Draeth was already seated on a chair with armrests carved from granite when they entered, as if he had been expecting them not merely this hour, but this very moment. In one hand, he cradled a porcelain cup, while the other hand rested with deliberate poise atop the chair’s stone arm, his long fingers curled as though sculpted there.
He might have just woken from a nap judging from the languid ease of his posture, but he looked immaculate, as though the act of rising from bed had already left him fully assembled. His black robes were free from crease; the silver-threaded trim sharp as blade-edges; his collar high and perfectly aligned. Not a fleck of dust clung anywhere. His hair, what little remained, was reduced to a thin ring about the back of his skull, but rather than diminish him it only drew attention to the austerity of his brow and the penetrating severity of his gaze. At seventy, Draeth had long since shed the illusion of youth, yet in his case the lack of it only magnified the sense of permanence.
Severa straightened at once as she stepped into the study, hands clasped before her. Her chin dipped in a respectful angle. “Headmaster. We meant no disruption.”
[You say his name is Draeth?]
Yes. Be respectful and don’t do your analysis on—
Murelien Draeth — Preliminary Analysis (Confidence: 47% — Obfuscation Detected)

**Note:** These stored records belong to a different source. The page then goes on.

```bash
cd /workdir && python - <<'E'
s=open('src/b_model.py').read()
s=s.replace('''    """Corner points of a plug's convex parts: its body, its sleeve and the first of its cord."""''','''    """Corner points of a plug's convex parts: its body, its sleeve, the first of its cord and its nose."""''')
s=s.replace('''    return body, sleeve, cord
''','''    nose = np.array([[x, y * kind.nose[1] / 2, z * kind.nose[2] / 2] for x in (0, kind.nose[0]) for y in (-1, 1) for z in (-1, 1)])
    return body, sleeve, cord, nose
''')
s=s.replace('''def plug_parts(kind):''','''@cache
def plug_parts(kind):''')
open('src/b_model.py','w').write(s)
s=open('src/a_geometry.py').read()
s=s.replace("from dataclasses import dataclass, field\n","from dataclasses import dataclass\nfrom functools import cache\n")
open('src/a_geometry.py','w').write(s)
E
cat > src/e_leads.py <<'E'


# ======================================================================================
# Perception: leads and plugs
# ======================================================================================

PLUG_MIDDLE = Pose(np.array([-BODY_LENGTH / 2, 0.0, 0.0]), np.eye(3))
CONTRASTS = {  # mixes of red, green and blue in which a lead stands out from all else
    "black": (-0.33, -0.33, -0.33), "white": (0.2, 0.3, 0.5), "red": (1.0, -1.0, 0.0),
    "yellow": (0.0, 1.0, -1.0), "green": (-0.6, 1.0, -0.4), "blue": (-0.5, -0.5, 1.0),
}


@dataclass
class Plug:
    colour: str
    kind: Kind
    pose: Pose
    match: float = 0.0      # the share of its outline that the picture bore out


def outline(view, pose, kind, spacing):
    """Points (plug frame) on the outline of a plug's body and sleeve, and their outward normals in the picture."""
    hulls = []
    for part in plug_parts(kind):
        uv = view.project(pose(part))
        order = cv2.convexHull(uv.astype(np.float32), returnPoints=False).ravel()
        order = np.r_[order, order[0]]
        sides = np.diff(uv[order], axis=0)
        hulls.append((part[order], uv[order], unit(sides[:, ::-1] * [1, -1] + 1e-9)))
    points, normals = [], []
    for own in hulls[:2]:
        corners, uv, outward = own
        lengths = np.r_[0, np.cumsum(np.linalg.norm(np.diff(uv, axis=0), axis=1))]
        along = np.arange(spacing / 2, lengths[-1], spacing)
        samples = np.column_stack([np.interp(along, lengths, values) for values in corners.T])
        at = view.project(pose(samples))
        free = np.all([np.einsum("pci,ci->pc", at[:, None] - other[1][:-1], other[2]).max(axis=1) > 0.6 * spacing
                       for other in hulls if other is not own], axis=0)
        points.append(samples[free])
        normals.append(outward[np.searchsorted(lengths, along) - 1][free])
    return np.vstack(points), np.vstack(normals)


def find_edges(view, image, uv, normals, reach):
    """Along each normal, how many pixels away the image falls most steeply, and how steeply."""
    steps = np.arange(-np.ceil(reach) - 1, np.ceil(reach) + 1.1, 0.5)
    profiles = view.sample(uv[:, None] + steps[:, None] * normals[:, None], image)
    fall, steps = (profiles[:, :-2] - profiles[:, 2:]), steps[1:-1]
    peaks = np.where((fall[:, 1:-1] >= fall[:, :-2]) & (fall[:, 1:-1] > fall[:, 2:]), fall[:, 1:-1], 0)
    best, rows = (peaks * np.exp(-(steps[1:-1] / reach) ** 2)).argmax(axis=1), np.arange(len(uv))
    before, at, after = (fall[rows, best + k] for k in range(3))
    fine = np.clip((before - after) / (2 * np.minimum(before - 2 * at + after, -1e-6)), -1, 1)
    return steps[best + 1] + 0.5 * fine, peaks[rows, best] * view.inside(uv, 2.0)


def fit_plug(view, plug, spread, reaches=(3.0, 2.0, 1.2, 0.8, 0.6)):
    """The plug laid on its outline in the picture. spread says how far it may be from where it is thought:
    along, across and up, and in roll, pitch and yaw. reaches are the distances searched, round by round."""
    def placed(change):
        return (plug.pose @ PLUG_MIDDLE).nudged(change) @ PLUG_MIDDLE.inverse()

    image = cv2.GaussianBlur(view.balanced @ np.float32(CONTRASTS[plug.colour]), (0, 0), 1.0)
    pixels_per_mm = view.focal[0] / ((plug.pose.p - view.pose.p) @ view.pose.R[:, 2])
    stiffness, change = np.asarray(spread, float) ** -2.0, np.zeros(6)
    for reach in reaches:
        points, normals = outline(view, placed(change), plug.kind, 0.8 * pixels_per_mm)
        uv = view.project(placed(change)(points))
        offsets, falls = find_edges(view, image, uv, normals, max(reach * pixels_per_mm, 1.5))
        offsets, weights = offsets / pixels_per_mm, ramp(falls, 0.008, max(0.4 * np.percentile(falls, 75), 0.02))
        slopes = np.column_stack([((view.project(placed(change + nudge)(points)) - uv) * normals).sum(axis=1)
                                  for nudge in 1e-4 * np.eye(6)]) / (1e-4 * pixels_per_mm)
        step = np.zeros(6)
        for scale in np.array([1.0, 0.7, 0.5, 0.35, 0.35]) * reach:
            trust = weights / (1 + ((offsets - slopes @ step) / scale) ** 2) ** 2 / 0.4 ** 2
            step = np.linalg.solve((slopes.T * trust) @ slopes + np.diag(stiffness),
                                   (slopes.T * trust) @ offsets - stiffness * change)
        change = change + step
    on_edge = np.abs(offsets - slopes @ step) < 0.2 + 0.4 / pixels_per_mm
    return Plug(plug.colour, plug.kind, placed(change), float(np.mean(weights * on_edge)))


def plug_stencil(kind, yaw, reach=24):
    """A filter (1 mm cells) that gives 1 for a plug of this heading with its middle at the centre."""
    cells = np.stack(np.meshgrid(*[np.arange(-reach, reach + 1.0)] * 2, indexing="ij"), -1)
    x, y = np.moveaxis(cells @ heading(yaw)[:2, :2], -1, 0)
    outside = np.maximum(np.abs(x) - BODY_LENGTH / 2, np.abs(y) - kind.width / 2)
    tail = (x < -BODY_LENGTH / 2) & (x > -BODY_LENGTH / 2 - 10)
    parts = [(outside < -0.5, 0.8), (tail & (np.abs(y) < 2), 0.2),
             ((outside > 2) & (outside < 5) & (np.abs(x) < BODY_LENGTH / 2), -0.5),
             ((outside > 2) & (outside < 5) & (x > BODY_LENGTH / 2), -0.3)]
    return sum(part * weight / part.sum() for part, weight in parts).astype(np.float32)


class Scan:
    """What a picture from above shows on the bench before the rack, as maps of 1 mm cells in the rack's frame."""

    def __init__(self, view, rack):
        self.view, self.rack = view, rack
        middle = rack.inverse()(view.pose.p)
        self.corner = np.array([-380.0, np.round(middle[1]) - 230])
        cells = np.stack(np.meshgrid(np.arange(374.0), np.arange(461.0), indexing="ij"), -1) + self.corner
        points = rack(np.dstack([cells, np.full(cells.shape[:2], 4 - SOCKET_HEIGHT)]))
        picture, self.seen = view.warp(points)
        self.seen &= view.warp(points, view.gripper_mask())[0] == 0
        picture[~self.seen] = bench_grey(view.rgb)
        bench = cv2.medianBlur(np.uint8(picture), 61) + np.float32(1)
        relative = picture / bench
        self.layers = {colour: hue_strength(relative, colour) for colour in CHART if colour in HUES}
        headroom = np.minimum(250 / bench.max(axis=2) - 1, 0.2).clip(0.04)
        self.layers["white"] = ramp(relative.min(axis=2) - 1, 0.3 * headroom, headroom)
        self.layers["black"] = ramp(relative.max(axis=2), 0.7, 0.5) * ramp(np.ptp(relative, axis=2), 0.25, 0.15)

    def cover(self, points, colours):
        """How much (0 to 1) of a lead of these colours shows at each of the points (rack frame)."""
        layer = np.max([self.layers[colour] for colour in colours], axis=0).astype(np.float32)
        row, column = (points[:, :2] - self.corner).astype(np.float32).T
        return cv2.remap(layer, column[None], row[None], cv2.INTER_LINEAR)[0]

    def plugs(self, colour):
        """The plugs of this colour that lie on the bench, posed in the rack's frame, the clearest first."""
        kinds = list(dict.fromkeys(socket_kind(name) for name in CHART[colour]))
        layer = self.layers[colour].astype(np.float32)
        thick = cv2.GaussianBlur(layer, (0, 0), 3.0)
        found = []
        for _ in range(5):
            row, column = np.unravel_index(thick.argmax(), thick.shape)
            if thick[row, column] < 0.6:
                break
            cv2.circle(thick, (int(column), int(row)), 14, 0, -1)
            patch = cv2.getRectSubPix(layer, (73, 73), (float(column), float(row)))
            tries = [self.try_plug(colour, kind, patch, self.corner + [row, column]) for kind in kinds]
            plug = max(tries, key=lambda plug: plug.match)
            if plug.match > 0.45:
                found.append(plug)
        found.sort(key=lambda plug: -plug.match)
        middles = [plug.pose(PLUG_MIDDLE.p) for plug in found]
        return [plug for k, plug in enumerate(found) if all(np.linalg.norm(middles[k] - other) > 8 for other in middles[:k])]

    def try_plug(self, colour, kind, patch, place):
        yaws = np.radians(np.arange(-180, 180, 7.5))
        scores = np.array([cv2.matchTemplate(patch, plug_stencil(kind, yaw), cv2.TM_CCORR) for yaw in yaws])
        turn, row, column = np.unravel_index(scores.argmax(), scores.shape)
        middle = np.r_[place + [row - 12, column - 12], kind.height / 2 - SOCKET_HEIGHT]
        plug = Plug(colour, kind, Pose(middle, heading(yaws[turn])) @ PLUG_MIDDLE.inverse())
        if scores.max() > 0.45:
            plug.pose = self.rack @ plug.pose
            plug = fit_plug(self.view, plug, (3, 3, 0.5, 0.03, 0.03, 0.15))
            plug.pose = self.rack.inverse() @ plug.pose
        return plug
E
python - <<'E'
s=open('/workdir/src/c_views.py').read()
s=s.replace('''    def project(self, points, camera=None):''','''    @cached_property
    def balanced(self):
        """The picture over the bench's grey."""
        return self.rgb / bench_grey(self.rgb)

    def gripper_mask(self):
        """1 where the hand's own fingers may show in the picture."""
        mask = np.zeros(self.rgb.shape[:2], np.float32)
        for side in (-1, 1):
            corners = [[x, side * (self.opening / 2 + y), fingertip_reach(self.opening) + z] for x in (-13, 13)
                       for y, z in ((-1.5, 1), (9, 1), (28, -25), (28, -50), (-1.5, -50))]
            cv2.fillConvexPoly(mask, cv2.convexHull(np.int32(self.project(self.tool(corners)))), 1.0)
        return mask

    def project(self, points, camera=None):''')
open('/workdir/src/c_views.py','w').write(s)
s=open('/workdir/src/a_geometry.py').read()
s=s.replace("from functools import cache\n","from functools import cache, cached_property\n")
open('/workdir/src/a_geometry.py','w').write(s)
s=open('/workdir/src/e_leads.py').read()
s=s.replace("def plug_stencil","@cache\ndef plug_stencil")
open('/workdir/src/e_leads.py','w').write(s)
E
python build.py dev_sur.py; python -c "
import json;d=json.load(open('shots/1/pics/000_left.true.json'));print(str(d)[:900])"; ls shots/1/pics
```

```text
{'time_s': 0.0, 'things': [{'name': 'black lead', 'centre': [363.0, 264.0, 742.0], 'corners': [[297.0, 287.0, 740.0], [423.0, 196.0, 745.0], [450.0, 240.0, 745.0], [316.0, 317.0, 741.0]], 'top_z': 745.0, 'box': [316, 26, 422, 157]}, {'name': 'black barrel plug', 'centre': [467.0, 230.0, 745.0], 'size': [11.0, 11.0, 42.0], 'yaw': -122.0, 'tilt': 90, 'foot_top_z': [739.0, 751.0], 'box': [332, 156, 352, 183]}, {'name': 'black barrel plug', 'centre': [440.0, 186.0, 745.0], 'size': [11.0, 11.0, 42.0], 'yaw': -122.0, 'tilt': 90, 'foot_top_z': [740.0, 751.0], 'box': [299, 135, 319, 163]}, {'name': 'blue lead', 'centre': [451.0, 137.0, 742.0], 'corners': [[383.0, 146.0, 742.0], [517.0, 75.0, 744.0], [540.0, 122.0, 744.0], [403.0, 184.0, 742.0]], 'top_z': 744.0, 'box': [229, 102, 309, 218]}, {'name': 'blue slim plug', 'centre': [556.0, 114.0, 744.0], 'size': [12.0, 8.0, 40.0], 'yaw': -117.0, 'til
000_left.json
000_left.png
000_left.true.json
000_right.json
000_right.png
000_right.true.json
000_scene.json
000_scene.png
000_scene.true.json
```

Perceived Social Standing: High ~ Extremely High — 74–90%
Reliability Index: Low ~ High (Calculated, Opportunistic) — 32–68%
Approachability Score: Negligible ~ Low — 2–27%
Attitude Toward You: Ambiguous (Instrumental) — 22–67%
Obfuscation Layering: Extreme — 79–96% (Direct assessment impaired)
—him.
[You might need to up your social game if we wanna read this man fully, girl.]
Severa resisted the urge to sigh.
“Come in, Montreal. We need to proceed with your diagnosis this instant,” Draeth intoned. Each word of his sounded like the toll of a bell.
You didn't ask for an extremely detailed description of Draeth, but you got one anyway. Have fun with it.